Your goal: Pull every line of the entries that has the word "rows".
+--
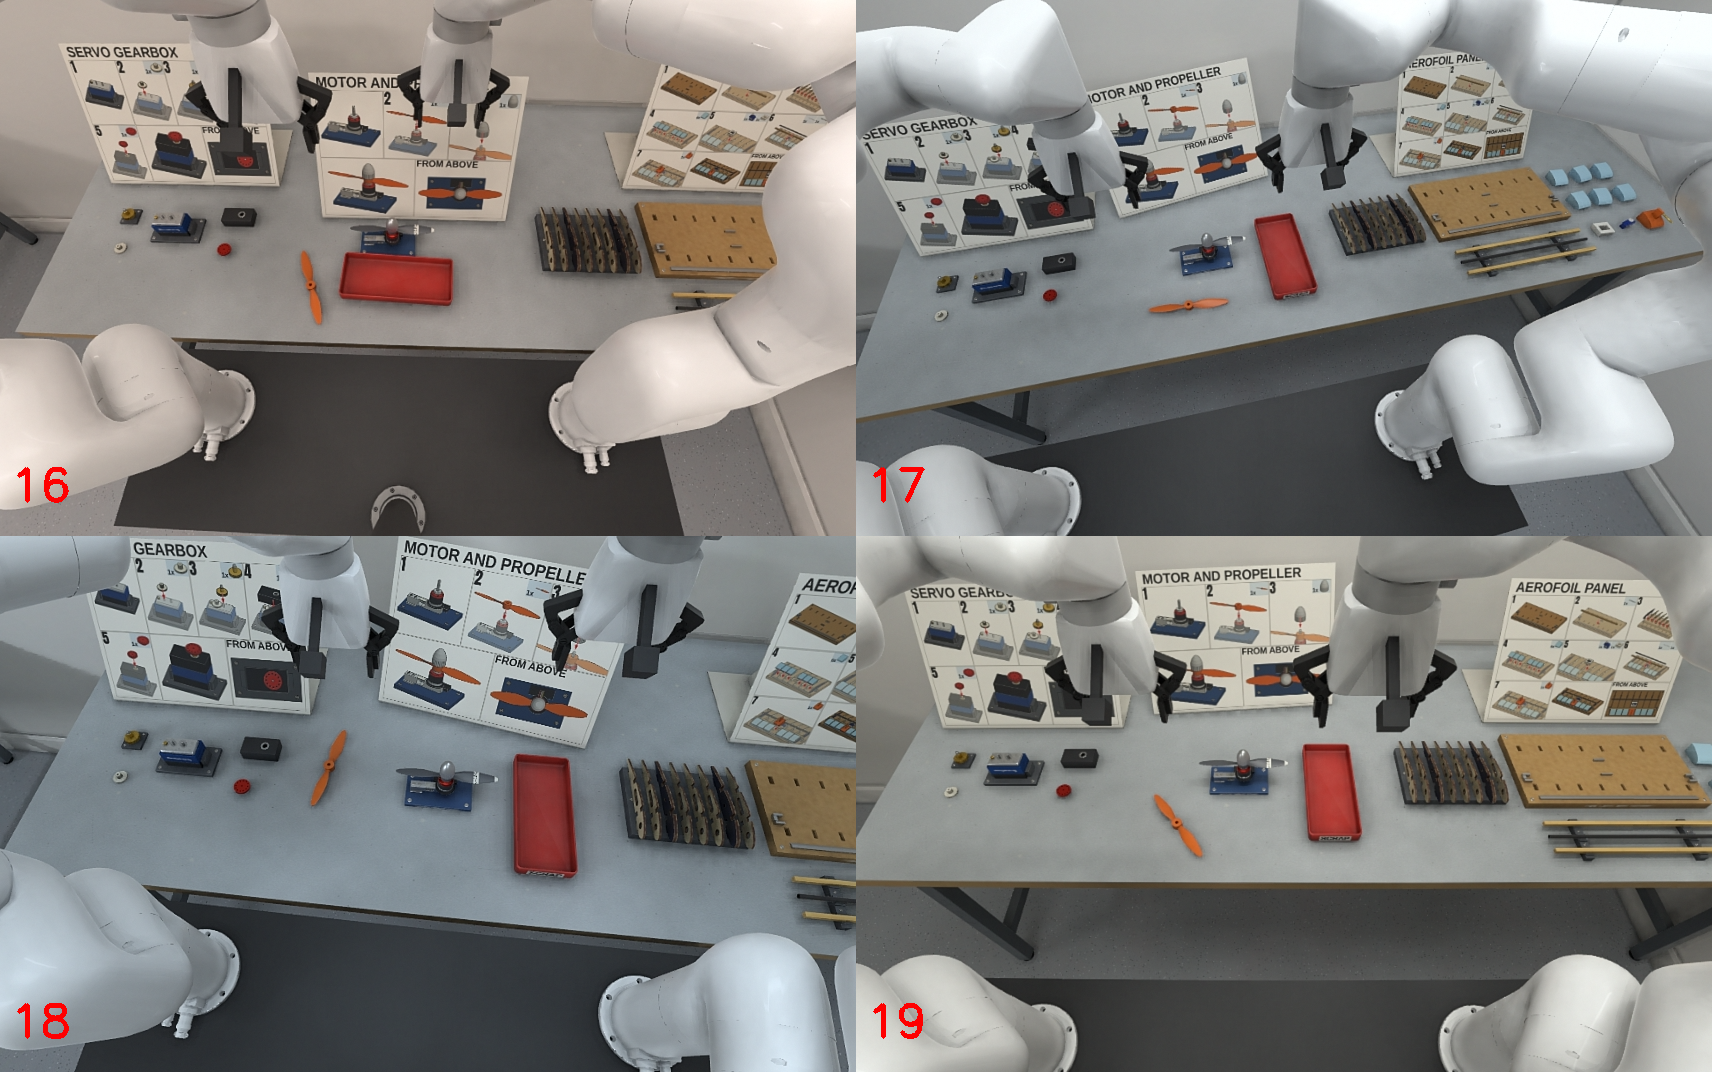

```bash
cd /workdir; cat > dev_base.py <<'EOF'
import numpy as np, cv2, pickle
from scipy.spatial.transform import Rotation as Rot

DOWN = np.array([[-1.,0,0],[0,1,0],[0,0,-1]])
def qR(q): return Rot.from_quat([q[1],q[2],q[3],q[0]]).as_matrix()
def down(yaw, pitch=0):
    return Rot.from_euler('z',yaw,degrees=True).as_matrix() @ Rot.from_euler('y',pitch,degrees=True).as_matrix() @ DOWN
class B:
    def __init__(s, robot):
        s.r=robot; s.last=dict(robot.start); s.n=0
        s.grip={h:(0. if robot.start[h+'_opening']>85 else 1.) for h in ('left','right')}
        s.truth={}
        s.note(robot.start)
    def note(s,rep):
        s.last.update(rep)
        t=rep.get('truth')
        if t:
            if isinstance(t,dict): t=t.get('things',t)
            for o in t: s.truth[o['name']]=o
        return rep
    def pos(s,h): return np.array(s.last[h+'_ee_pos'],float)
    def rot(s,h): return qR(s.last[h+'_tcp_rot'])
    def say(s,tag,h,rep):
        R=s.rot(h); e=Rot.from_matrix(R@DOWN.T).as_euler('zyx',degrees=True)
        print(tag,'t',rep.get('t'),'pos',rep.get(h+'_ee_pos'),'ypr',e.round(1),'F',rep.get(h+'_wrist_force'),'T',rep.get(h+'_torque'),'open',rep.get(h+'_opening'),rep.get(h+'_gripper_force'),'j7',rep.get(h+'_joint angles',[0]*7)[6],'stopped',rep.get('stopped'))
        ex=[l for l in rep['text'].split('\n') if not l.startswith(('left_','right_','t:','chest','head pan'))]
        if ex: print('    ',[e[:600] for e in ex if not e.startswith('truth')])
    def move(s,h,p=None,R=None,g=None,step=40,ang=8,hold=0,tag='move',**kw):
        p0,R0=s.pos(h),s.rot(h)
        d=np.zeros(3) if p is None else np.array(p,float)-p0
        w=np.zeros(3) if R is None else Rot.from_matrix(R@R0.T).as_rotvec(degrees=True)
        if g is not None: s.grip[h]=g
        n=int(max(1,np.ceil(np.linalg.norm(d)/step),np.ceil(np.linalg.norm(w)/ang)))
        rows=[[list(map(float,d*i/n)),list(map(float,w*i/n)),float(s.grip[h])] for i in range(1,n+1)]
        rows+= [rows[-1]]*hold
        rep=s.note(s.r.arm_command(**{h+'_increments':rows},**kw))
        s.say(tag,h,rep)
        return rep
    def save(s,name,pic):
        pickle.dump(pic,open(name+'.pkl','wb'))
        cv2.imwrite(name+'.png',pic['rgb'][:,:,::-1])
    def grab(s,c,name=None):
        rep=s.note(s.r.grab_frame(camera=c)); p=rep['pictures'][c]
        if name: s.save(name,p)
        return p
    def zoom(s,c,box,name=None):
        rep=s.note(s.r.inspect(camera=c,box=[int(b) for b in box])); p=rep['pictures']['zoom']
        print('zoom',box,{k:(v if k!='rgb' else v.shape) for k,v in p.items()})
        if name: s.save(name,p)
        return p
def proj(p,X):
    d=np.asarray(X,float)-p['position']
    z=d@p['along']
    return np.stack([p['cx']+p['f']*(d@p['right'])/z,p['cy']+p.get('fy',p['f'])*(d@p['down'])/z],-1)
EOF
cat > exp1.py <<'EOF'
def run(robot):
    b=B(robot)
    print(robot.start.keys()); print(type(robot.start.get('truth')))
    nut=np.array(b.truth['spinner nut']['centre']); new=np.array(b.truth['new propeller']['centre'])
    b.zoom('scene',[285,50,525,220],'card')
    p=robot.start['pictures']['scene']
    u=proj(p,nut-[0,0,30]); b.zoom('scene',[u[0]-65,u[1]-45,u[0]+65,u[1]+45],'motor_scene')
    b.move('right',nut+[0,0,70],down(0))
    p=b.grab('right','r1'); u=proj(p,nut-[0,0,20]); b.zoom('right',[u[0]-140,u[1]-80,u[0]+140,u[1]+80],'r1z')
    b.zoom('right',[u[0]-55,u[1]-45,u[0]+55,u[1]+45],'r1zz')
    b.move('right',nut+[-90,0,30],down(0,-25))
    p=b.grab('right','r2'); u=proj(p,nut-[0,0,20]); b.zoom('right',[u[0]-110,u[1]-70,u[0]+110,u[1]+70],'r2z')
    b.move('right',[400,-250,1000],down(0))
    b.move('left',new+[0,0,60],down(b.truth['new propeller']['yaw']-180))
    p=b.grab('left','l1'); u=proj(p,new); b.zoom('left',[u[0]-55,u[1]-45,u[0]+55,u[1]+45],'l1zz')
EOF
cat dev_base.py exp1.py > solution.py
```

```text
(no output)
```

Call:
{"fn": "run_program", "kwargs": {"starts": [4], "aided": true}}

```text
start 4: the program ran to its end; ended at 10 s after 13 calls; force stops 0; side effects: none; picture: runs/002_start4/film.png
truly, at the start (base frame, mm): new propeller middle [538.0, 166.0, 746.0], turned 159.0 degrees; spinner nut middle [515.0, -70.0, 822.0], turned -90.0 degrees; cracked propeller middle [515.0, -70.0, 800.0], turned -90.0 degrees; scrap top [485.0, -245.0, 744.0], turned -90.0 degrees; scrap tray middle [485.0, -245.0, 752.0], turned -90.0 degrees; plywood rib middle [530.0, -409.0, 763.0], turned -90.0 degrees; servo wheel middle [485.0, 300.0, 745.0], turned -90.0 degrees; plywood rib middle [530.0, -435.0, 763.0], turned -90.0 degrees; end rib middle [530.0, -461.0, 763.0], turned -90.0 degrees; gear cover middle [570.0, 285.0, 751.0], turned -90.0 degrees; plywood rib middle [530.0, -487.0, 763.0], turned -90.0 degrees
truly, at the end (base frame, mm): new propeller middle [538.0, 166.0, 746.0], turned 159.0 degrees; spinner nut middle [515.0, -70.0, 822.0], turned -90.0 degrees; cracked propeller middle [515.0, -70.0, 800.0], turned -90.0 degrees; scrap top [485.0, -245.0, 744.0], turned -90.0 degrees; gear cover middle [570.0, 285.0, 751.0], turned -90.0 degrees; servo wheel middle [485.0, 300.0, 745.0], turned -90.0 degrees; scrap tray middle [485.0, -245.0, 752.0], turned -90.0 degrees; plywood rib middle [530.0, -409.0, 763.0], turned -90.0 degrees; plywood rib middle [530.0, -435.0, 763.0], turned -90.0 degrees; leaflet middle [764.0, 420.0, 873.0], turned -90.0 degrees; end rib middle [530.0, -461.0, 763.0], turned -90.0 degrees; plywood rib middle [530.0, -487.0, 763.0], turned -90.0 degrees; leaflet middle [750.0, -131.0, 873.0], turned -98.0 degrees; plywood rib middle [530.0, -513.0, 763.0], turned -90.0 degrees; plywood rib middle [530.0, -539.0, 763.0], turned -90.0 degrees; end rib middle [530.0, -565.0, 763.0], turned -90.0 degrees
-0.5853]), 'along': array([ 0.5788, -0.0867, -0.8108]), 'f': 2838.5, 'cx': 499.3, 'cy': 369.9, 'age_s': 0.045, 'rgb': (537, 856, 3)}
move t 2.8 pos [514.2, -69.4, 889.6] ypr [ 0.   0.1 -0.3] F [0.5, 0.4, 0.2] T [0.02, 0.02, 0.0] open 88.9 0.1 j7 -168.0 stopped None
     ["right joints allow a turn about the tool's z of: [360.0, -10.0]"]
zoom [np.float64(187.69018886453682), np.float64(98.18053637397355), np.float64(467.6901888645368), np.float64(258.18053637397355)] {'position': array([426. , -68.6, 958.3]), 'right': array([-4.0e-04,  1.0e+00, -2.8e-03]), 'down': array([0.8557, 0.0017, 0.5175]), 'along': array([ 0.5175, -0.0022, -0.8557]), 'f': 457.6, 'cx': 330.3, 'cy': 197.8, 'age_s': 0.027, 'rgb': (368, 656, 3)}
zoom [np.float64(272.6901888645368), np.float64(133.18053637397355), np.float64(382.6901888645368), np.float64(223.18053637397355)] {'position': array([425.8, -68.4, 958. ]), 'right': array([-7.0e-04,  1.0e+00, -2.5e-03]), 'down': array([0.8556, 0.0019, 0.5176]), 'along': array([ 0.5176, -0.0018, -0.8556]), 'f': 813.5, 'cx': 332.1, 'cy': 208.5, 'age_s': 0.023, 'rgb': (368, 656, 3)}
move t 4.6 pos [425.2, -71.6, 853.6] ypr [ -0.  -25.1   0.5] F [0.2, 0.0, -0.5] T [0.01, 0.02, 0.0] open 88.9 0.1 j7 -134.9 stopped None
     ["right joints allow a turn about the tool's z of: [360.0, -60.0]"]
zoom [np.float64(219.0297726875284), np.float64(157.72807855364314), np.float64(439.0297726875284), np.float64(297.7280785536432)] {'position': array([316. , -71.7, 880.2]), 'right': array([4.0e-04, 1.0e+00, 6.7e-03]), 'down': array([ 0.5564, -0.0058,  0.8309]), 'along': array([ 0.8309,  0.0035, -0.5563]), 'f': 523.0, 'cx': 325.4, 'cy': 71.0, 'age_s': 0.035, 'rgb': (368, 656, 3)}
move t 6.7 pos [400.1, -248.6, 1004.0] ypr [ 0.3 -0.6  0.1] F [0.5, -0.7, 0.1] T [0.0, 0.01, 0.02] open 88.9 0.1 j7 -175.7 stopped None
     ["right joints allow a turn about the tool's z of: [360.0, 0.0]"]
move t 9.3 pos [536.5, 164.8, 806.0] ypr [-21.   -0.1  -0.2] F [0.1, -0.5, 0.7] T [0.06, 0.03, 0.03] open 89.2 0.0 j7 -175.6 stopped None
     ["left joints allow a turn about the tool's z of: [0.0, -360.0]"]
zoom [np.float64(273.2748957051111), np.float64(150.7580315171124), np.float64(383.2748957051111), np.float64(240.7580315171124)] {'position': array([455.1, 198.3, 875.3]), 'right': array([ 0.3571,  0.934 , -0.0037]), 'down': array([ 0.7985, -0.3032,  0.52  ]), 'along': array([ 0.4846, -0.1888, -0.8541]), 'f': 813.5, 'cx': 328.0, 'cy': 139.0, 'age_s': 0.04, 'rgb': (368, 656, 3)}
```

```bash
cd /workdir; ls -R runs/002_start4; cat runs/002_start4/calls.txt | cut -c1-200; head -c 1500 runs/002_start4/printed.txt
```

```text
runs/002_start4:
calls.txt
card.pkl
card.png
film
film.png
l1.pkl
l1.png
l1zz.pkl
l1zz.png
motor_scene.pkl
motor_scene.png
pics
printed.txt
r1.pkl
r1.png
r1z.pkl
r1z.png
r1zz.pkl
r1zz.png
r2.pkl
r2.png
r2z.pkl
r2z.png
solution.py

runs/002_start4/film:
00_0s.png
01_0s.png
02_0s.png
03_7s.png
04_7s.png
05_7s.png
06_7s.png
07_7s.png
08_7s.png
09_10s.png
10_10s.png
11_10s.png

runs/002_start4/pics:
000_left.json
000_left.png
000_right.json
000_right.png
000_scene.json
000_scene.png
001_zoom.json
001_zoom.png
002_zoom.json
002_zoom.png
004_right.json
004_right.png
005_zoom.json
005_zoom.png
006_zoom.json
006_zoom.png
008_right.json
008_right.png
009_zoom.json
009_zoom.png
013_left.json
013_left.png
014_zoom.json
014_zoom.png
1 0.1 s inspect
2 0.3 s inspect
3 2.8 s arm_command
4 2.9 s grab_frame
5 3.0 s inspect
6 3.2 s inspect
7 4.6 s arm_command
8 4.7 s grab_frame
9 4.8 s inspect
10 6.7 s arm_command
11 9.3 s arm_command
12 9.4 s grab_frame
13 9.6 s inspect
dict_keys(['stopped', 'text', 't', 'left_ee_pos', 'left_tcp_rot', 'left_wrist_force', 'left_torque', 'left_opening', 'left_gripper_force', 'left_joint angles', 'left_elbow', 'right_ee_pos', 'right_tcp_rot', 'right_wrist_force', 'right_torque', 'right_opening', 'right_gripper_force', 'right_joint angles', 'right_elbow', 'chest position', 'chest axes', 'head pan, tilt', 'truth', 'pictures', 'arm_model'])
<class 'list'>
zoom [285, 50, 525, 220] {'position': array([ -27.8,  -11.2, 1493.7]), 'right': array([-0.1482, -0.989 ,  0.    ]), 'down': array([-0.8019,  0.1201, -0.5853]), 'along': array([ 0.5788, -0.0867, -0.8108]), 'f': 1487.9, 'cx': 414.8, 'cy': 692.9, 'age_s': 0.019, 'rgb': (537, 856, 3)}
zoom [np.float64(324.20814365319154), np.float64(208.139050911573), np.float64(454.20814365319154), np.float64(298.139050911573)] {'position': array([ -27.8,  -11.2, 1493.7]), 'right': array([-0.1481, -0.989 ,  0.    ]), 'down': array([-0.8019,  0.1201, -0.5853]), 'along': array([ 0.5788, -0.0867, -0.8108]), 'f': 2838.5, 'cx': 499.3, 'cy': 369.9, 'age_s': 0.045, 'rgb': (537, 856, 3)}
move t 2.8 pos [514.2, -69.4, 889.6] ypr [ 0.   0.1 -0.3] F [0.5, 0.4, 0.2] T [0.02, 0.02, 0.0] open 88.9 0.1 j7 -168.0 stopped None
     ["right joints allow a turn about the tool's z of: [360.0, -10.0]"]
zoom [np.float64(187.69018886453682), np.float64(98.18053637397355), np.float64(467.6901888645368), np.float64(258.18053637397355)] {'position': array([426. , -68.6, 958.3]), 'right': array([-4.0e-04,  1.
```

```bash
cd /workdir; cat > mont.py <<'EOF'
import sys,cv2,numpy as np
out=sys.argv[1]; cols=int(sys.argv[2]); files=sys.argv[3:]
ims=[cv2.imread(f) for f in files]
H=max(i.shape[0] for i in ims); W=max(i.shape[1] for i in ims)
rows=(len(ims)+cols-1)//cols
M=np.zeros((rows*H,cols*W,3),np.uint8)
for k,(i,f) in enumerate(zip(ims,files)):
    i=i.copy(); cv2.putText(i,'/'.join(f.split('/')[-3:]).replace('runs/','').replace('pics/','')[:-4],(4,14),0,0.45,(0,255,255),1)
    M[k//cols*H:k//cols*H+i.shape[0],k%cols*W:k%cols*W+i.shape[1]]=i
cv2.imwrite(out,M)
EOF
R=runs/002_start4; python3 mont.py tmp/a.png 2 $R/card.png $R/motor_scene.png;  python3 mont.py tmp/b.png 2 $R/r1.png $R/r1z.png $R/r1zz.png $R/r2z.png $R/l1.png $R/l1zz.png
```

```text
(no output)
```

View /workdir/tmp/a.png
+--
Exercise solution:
        rows=[[list(map(float,d*i/n)),list(map(float,w*i/n)),float(s.grip[h])] for i in range(1,n+1)]
        rows+= [rows[-1]]*hold
        rep=s.note(s.r.arm_command(**{h+'_increments':rows},**kw))
rows=(len(ims)+cols-1)//cols
M=np.zeros((rows*H,cols*W,3),np.uint8)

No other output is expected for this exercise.